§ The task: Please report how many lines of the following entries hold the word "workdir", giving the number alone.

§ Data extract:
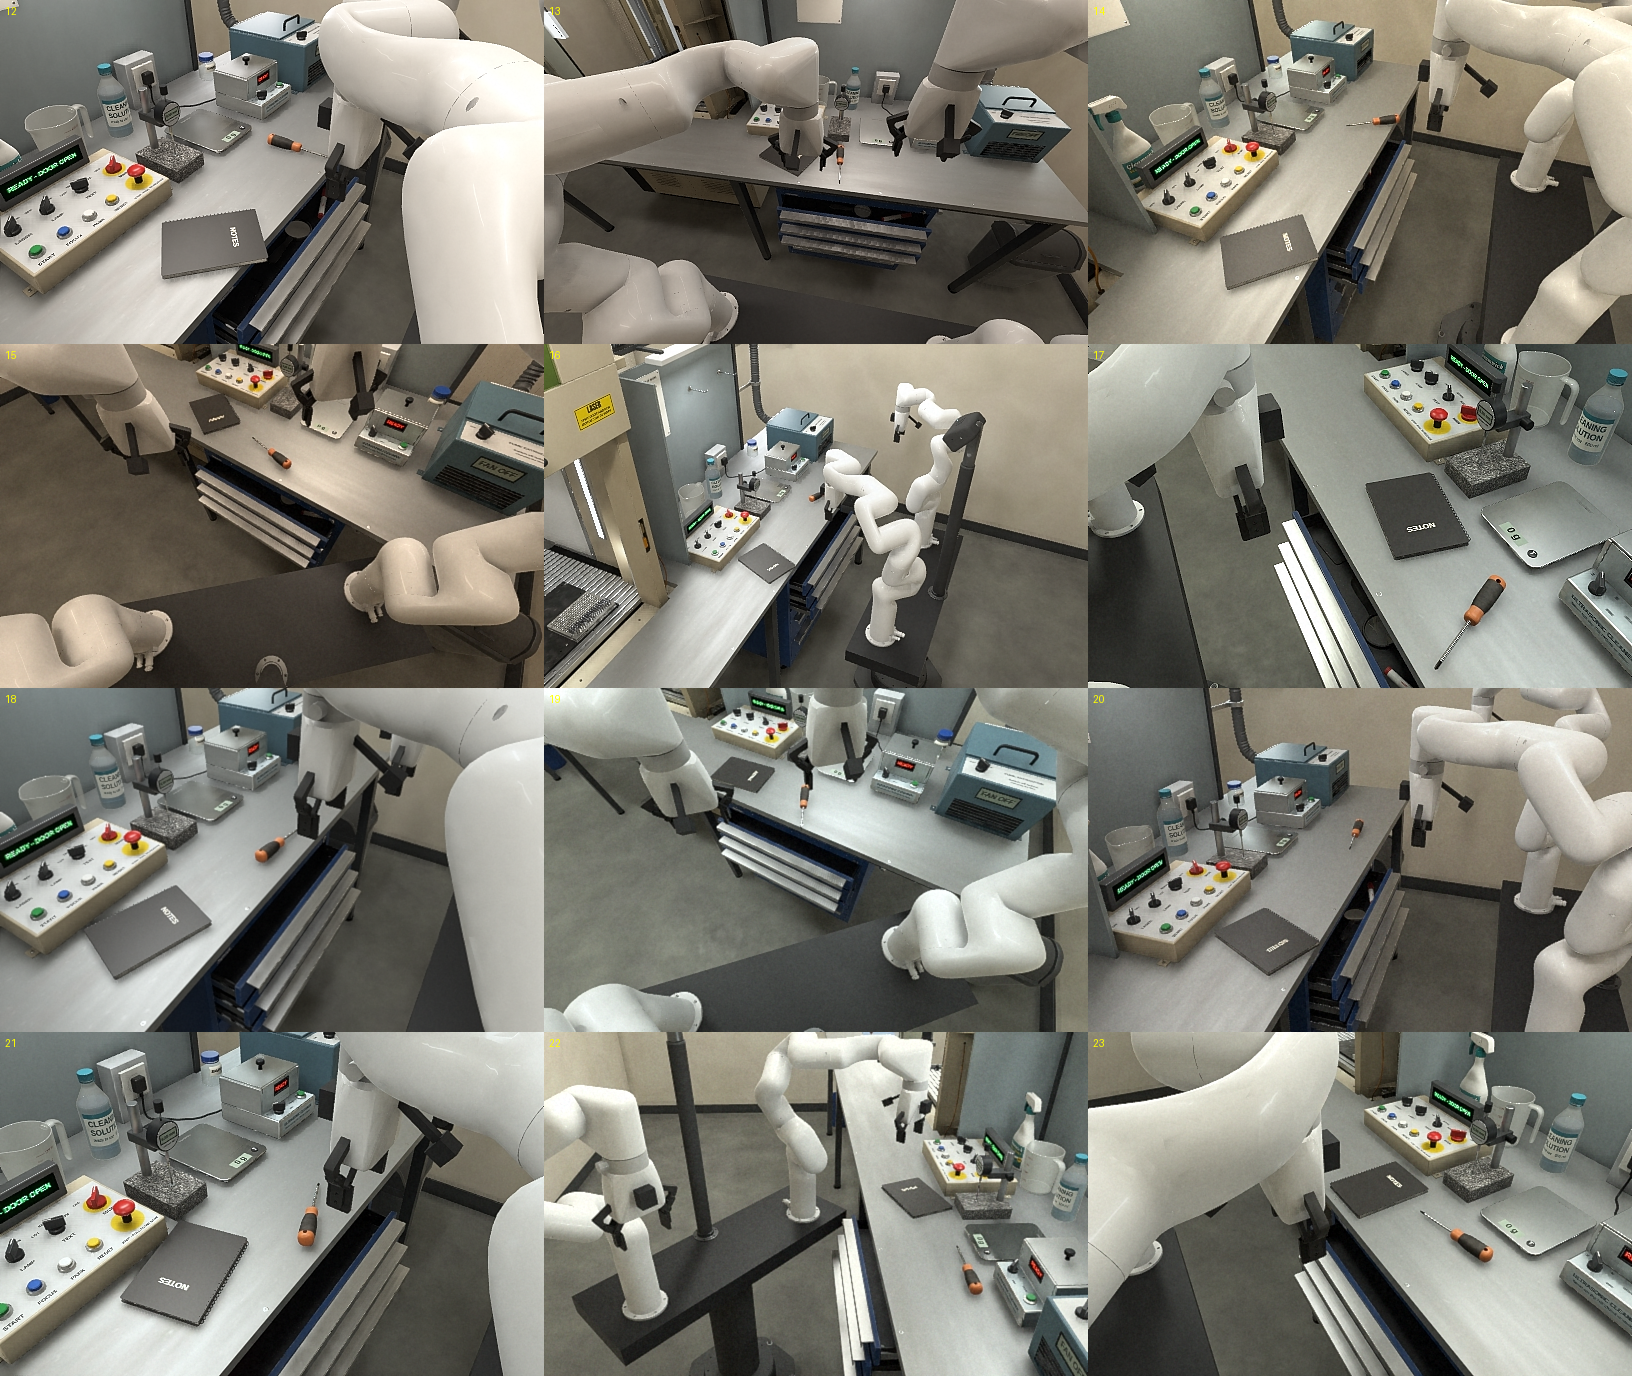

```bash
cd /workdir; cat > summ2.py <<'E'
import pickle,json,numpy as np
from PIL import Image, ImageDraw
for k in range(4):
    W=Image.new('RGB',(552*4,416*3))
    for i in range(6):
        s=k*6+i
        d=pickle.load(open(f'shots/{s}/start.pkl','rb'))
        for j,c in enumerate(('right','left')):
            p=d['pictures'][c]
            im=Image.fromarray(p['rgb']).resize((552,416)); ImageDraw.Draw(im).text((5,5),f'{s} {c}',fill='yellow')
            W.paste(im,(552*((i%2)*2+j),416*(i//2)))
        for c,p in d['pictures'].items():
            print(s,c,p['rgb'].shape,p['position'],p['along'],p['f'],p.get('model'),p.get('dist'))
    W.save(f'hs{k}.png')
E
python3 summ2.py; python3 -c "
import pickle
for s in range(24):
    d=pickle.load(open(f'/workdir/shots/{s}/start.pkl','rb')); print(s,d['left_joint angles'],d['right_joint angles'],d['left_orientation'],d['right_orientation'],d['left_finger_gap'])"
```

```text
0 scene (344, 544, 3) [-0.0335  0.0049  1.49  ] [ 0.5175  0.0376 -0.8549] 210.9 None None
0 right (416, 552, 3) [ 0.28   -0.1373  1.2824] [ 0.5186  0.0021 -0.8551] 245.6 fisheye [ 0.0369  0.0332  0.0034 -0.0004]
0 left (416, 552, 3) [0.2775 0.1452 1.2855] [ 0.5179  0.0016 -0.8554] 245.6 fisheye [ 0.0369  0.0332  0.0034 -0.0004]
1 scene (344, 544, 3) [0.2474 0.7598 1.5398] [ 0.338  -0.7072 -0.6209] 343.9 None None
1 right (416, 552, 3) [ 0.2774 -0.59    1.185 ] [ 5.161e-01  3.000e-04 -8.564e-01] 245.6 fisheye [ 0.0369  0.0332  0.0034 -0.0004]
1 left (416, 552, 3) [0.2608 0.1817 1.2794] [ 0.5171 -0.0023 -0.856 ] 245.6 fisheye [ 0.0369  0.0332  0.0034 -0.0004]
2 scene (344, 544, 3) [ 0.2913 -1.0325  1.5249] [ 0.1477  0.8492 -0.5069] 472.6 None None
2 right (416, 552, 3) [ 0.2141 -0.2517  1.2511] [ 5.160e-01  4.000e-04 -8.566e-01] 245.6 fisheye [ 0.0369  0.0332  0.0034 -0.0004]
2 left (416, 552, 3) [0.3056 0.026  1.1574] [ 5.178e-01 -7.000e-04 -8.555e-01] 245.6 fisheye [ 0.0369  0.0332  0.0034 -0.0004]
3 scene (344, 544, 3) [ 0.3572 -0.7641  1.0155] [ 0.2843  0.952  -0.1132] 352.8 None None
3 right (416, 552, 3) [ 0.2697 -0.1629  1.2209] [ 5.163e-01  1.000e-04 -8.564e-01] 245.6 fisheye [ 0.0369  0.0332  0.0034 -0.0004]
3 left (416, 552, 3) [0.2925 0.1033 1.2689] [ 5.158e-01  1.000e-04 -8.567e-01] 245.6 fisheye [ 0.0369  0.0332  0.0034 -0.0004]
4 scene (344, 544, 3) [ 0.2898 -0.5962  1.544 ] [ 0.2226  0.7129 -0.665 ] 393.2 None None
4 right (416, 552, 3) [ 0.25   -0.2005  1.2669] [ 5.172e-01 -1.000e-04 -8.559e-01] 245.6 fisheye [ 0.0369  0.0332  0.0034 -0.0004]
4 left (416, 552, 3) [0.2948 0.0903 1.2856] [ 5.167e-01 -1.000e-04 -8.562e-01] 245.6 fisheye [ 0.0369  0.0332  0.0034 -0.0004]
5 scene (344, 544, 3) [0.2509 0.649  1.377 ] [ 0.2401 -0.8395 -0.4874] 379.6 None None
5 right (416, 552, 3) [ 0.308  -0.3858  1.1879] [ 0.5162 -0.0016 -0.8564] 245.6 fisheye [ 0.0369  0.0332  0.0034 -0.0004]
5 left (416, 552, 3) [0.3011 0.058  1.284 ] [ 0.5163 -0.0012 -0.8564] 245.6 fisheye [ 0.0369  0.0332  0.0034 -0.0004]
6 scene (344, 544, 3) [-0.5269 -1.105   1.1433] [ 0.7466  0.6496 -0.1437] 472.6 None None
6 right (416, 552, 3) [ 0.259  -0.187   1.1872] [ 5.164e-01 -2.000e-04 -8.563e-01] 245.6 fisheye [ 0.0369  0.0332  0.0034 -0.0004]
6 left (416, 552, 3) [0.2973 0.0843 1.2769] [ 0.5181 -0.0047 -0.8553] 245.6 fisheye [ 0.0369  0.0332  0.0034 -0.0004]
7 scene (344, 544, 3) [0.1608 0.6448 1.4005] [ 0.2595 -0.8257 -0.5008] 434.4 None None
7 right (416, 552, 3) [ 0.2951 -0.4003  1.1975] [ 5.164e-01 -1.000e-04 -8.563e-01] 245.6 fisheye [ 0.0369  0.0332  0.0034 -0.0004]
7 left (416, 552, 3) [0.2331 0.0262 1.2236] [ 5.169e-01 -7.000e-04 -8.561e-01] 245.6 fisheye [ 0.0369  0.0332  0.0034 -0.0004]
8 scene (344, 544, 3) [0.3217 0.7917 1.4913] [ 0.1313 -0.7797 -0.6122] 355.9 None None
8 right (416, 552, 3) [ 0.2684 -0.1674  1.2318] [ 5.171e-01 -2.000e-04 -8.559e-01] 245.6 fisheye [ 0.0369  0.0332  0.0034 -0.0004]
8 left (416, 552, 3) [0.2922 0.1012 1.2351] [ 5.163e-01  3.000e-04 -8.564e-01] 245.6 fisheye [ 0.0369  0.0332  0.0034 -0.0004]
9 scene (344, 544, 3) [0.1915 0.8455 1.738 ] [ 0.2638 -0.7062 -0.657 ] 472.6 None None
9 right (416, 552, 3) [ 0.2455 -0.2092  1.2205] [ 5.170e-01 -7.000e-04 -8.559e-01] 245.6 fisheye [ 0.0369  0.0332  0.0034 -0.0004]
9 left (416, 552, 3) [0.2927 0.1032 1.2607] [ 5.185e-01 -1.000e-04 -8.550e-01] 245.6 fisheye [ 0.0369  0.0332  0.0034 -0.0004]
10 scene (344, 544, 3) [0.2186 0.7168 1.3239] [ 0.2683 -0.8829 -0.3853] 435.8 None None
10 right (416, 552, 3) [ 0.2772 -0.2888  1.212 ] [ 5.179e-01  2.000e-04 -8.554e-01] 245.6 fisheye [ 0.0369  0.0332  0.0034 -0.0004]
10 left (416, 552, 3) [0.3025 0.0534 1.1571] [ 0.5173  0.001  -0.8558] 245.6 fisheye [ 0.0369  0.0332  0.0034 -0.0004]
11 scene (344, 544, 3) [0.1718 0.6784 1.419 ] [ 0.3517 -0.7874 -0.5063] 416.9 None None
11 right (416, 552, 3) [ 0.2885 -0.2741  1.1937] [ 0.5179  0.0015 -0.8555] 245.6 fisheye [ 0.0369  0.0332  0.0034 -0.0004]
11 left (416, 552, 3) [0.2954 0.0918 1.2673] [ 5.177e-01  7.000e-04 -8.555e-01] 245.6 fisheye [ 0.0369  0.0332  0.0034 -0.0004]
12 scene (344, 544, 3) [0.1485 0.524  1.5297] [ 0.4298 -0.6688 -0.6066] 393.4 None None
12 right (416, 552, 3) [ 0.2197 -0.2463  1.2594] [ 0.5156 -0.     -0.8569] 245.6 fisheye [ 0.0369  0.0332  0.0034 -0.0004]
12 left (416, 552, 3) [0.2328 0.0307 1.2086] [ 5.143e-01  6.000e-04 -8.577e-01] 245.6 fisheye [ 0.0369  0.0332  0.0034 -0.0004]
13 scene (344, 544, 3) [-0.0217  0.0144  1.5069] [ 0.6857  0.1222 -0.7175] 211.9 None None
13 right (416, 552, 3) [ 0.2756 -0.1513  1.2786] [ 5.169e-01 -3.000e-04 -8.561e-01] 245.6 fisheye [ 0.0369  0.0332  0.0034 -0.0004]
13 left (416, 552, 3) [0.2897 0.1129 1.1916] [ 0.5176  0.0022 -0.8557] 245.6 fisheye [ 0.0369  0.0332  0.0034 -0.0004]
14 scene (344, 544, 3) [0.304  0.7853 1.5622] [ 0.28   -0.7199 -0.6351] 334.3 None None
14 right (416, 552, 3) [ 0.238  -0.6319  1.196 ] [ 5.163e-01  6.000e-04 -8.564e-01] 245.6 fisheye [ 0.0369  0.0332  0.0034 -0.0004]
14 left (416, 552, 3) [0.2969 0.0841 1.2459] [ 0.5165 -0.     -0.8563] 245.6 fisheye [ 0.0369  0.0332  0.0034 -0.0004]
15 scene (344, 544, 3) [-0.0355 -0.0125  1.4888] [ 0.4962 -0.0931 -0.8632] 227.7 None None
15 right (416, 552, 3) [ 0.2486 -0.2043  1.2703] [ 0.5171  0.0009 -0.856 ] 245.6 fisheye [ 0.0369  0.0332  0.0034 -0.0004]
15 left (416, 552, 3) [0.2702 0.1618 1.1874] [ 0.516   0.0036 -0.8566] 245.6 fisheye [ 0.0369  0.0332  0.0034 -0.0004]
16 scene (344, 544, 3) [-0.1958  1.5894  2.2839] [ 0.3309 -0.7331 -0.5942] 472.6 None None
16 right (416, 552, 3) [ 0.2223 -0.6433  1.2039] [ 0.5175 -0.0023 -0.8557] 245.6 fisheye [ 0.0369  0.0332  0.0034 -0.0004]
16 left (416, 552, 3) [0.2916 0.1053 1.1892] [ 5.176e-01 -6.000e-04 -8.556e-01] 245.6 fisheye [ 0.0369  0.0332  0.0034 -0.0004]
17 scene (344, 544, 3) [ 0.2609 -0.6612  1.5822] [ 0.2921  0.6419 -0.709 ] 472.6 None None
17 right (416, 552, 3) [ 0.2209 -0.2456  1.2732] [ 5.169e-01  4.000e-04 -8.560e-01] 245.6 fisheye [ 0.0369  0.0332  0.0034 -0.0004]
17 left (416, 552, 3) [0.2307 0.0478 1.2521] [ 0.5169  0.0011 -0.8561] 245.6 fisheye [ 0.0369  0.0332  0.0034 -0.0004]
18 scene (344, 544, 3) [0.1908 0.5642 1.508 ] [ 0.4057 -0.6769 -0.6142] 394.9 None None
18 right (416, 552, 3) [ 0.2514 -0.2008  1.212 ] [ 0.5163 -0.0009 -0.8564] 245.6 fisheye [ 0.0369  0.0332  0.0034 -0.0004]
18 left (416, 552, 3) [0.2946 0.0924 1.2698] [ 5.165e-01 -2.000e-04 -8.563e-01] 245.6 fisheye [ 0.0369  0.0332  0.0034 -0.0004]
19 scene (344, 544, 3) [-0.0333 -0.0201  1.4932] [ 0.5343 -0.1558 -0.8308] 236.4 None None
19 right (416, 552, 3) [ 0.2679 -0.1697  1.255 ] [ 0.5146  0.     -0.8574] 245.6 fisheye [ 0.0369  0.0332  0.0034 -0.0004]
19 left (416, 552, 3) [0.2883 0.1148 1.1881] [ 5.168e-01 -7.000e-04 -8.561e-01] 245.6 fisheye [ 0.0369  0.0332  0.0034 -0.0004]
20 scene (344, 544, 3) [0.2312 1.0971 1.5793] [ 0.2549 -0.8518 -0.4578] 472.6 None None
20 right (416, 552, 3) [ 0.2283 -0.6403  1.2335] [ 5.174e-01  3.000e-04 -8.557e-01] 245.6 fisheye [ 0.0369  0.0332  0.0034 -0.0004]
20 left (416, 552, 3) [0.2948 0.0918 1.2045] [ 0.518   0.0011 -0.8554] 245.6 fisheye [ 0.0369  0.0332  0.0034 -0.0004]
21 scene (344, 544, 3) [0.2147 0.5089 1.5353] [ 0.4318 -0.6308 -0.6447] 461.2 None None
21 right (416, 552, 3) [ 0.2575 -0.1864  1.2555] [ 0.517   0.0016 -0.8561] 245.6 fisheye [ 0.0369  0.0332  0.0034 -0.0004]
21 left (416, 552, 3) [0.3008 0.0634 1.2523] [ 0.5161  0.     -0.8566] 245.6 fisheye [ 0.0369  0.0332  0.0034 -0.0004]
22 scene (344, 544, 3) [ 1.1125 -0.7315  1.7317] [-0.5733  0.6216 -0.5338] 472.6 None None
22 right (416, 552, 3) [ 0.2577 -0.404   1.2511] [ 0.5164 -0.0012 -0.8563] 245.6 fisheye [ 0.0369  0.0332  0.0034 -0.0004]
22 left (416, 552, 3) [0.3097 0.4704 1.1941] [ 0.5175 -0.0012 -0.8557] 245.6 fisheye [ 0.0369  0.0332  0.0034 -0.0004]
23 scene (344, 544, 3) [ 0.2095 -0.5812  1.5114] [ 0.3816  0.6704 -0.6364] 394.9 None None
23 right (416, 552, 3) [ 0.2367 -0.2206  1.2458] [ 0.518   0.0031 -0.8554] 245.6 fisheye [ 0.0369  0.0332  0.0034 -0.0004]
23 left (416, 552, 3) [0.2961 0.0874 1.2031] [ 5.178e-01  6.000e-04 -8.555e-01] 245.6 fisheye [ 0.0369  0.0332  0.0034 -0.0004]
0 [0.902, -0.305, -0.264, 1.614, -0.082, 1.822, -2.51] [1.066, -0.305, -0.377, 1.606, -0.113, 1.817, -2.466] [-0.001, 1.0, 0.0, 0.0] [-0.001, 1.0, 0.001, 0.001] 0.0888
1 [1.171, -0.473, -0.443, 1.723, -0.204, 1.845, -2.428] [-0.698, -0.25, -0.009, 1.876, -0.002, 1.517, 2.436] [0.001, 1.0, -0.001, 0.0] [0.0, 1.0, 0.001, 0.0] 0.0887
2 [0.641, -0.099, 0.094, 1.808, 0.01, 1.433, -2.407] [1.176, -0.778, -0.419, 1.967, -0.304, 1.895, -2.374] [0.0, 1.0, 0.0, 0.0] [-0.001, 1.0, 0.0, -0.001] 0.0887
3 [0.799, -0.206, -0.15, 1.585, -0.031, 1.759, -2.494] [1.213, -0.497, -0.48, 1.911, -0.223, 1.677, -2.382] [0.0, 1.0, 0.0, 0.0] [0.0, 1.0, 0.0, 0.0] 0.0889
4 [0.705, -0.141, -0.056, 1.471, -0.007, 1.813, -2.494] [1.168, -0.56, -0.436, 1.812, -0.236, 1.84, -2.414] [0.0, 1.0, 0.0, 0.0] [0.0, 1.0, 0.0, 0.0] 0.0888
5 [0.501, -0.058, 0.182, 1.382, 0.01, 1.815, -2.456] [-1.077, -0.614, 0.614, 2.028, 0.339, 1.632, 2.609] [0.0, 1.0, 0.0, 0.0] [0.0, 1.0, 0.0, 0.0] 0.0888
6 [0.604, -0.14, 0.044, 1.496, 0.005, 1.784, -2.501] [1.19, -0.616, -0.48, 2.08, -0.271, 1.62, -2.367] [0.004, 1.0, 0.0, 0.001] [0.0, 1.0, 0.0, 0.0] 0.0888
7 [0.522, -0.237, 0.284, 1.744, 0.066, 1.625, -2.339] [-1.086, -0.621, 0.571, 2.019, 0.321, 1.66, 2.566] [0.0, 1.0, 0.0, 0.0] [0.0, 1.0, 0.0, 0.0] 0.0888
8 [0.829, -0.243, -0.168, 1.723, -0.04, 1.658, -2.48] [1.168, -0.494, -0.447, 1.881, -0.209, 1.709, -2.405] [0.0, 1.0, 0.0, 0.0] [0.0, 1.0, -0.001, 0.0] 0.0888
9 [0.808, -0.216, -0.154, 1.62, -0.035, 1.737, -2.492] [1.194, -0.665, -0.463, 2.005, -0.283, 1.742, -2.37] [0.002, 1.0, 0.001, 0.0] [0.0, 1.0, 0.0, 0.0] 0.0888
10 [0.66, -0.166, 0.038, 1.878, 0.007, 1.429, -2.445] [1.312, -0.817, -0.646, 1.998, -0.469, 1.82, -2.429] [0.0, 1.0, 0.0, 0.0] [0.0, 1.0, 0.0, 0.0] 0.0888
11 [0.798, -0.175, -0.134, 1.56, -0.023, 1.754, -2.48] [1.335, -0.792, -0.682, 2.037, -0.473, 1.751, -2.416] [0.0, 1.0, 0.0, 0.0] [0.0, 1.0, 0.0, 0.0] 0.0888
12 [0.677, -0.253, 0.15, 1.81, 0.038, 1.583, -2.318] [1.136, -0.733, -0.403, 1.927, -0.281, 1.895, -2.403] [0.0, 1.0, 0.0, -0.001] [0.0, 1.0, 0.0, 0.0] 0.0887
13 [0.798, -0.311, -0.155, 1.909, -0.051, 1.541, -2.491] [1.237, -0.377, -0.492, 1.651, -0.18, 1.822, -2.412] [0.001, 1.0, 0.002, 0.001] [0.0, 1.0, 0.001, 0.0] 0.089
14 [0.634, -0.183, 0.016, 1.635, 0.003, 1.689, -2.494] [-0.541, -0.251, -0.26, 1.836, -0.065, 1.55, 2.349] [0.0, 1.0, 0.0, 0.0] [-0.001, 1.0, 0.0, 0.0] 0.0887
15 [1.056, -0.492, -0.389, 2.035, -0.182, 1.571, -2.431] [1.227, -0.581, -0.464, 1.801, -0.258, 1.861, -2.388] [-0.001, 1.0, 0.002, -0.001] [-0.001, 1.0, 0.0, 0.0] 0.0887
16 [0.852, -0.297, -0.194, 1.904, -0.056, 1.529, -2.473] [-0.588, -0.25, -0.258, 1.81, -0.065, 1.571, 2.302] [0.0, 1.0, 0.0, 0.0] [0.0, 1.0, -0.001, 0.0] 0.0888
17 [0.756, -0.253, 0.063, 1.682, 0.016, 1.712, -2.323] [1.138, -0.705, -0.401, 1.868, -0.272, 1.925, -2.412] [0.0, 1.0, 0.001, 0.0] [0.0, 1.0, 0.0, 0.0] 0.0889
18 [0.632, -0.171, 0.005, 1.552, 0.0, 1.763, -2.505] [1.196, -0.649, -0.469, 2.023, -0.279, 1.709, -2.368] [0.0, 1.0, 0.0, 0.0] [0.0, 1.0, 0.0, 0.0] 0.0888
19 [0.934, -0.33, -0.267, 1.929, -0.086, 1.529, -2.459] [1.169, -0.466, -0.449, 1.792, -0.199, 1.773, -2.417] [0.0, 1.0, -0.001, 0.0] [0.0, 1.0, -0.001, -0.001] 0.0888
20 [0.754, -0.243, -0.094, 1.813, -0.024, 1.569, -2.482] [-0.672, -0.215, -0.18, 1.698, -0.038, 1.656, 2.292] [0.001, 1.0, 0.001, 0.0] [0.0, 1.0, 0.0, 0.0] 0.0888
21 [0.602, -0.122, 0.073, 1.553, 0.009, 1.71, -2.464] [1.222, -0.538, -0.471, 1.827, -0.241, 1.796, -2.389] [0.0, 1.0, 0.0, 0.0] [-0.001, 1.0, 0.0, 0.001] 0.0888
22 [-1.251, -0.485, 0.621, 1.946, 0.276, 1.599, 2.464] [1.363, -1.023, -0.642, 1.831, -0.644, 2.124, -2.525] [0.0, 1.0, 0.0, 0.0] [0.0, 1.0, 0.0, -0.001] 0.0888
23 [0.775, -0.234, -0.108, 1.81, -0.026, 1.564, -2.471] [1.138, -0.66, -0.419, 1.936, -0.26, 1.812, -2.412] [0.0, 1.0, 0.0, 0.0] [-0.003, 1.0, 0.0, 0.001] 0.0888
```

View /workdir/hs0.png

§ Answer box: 3